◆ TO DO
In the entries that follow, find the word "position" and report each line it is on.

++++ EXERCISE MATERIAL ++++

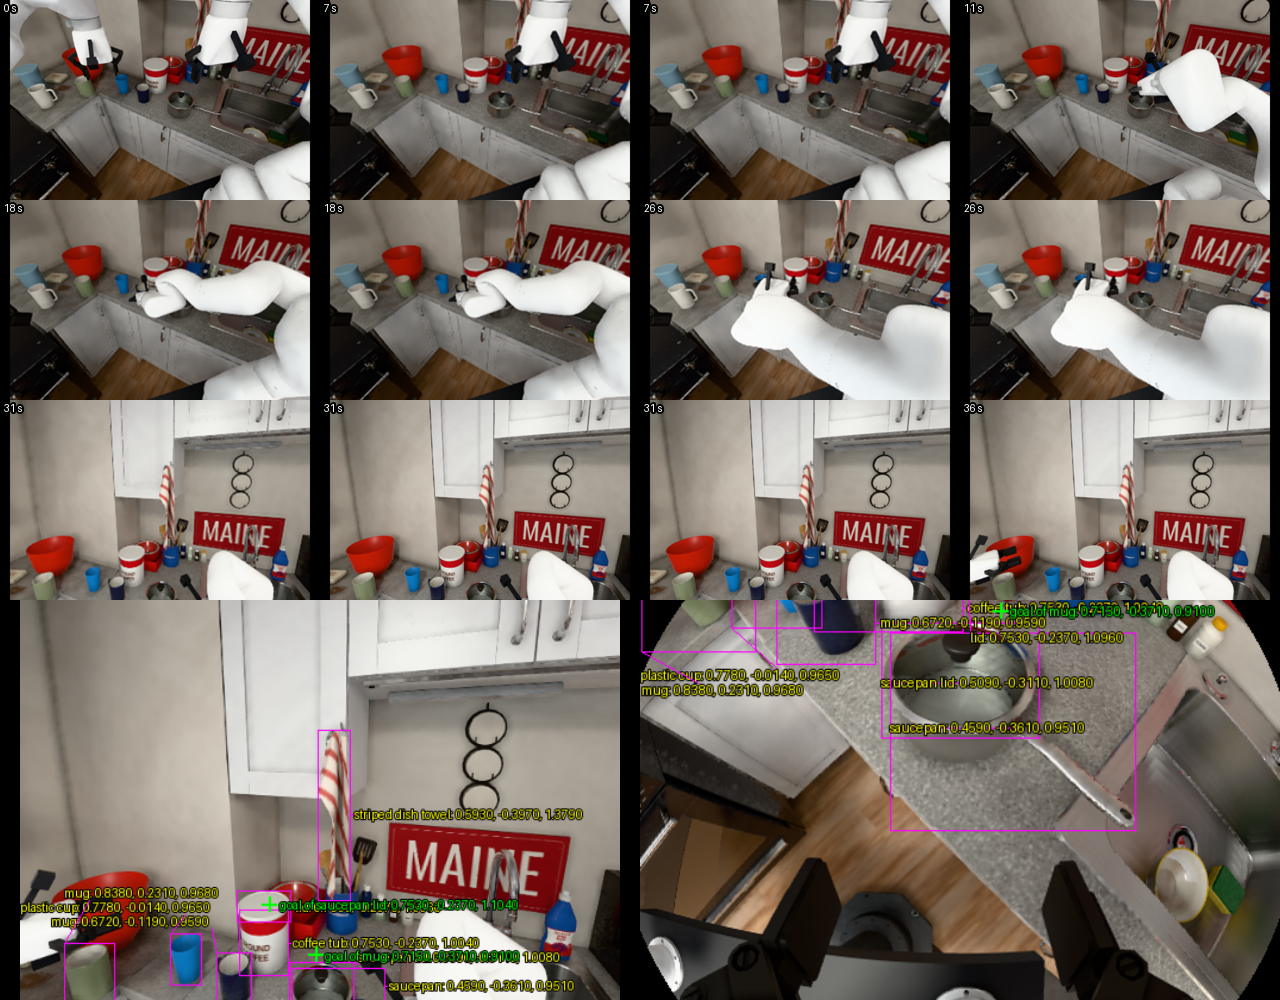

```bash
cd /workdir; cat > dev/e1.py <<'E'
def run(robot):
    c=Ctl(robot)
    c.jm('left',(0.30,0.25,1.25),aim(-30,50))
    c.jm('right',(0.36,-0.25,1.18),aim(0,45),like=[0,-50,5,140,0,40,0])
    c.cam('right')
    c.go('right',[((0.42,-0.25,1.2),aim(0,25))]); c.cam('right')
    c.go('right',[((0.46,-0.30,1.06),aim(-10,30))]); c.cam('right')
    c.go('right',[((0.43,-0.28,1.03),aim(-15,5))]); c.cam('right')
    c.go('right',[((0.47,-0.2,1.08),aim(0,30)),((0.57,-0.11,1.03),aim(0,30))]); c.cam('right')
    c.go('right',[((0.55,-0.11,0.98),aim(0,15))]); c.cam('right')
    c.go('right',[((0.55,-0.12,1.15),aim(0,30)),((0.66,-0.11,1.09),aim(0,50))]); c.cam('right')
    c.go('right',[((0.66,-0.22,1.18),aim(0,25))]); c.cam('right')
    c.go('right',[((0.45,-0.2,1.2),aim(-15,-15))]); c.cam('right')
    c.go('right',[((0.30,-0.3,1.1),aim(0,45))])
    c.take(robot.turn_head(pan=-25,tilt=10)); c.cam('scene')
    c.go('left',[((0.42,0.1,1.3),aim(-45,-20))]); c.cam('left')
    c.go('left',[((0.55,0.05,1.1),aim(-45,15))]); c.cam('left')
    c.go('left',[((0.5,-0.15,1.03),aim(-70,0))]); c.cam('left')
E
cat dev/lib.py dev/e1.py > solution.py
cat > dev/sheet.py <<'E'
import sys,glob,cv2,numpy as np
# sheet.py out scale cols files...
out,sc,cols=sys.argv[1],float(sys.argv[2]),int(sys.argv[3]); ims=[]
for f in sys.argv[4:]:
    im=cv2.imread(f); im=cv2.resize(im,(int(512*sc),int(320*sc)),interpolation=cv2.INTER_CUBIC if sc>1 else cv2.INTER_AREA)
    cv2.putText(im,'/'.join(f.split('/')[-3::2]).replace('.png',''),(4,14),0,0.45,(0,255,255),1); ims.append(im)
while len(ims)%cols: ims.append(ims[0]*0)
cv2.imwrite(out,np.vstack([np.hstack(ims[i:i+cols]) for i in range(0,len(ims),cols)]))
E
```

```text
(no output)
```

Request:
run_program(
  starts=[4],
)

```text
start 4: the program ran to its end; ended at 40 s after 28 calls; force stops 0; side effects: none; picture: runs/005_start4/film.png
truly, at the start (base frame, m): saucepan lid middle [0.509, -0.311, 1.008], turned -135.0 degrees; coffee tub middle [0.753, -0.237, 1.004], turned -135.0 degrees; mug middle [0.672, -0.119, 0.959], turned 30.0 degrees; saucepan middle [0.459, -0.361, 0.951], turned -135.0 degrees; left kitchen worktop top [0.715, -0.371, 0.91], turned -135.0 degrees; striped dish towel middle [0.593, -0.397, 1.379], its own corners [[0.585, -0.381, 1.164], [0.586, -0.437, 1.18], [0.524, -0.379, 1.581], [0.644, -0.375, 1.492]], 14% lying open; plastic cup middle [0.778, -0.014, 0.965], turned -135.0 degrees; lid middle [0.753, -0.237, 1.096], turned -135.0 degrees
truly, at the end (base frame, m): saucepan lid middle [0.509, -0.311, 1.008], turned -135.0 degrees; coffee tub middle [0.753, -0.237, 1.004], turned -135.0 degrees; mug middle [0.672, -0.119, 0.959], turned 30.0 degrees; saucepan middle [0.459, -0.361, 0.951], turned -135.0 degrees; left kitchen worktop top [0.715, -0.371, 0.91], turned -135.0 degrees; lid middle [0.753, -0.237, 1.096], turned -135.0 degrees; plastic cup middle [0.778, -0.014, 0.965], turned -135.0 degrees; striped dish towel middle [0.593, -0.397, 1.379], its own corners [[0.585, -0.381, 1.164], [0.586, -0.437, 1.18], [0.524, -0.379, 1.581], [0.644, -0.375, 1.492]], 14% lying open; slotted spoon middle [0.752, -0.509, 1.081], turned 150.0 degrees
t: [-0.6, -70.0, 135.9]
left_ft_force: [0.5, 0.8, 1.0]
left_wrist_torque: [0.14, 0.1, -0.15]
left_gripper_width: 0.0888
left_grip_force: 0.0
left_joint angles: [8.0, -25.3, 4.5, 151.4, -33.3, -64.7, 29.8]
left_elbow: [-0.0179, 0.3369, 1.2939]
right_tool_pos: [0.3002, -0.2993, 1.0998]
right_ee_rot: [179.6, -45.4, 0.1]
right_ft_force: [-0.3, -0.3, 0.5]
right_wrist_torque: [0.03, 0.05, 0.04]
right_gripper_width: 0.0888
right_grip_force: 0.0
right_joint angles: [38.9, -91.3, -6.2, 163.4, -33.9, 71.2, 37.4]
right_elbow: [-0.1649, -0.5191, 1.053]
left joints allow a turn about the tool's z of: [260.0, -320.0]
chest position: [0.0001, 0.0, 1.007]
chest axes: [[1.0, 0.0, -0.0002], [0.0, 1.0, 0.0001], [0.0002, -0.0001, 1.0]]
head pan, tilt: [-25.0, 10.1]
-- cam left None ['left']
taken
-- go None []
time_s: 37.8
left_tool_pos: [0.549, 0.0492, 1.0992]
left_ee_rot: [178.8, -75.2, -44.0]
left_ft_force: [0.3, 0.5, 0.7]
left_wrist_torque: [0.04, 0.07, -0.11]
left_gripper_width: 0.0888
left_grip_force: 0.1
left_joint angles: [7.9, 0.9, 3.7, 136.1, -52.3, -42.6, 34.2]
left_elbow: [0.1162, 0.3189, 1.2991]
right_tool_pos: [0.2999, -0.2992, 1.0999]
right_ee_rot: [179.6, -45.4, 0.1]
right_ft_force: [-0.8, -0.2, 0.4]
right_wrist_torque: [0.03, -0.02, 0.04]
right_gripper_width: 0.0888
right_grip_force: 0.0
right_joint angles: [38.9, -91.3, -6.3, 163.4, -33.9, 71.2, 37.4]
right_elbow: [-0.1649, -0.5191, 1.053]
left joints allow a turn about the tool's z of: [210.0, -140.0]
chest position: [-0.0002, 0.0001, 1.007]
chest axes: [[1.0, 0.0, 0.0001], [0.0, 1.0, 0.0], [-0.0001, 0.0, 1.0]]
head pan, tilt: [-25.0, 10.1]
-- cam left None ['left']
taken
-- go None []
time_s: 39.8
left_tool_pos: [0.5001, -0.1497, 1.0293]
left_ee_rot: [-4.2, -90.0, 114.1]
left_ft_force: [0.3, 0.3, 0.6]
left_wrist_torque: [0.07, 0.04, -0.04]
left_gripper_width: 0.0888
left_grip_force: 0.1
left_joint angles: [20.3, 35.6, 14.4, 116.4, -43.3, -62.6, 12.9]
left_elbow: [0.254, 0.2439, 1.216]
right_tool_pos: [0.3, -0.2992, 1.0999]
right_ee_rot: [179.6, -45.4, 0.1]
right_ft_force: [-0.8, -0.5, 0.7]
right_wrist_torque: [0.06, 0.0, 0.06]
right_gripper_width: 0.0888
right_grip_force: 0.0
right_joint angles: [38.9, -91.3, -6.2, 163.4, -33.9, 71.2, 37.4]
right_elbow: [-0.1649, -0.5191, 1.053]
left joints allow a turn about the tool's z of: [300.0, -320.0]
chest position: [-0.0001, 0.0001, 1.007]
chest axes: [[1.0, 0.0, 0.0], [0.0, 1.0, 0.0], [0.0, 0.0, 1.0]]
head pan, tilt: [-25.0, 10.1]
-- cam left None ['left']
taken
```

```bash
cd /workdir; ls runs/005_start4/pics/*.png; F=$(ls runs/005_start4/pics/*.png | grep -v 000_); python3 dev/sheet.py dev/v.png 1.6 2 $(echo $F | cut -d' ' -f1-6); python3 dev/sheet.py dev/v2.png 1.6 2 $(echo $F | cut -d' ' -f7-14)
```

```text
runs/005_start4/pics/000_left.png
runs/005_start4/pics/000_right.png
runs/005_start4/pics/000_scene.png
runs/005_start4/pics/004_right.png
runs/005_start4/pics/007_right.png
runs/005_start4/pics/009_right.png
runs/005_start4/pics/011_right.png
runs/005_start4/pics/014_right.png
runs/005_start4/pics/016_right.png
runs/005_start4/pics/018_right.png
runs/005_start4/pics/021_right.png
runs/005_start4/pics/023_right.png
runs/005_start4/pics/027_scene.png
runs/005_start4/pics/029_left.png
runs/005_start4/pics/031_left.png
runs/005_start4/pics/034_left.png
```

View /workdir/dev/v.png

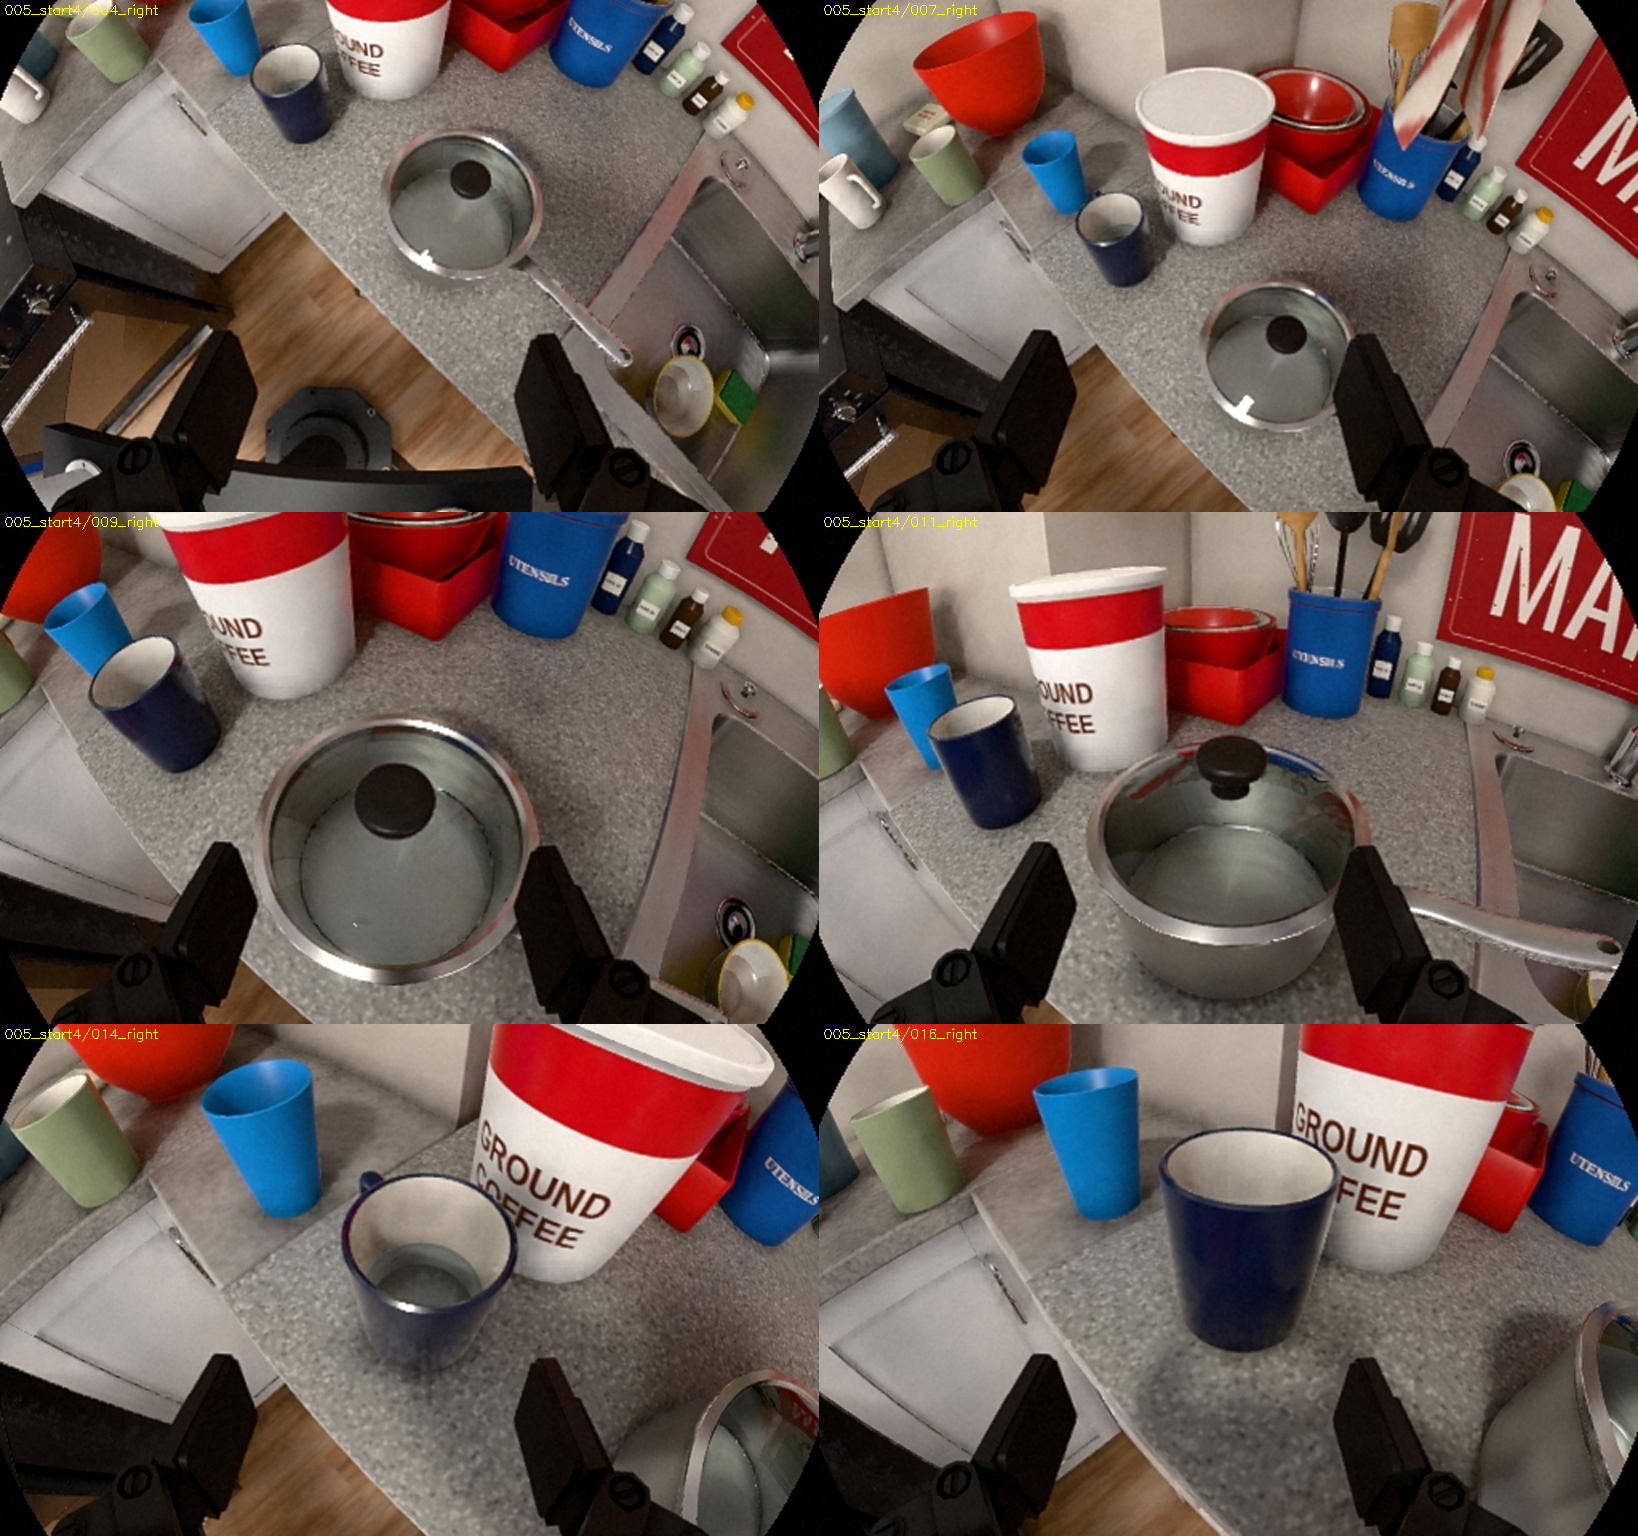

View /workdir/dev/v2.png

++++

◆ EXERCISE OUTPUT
chest position: [0.0001, 0.0, 1.007]
chest position: [-0.0002, 0.0001, 1.007]
chest position: [-0.0001, 0.0001, 1.007]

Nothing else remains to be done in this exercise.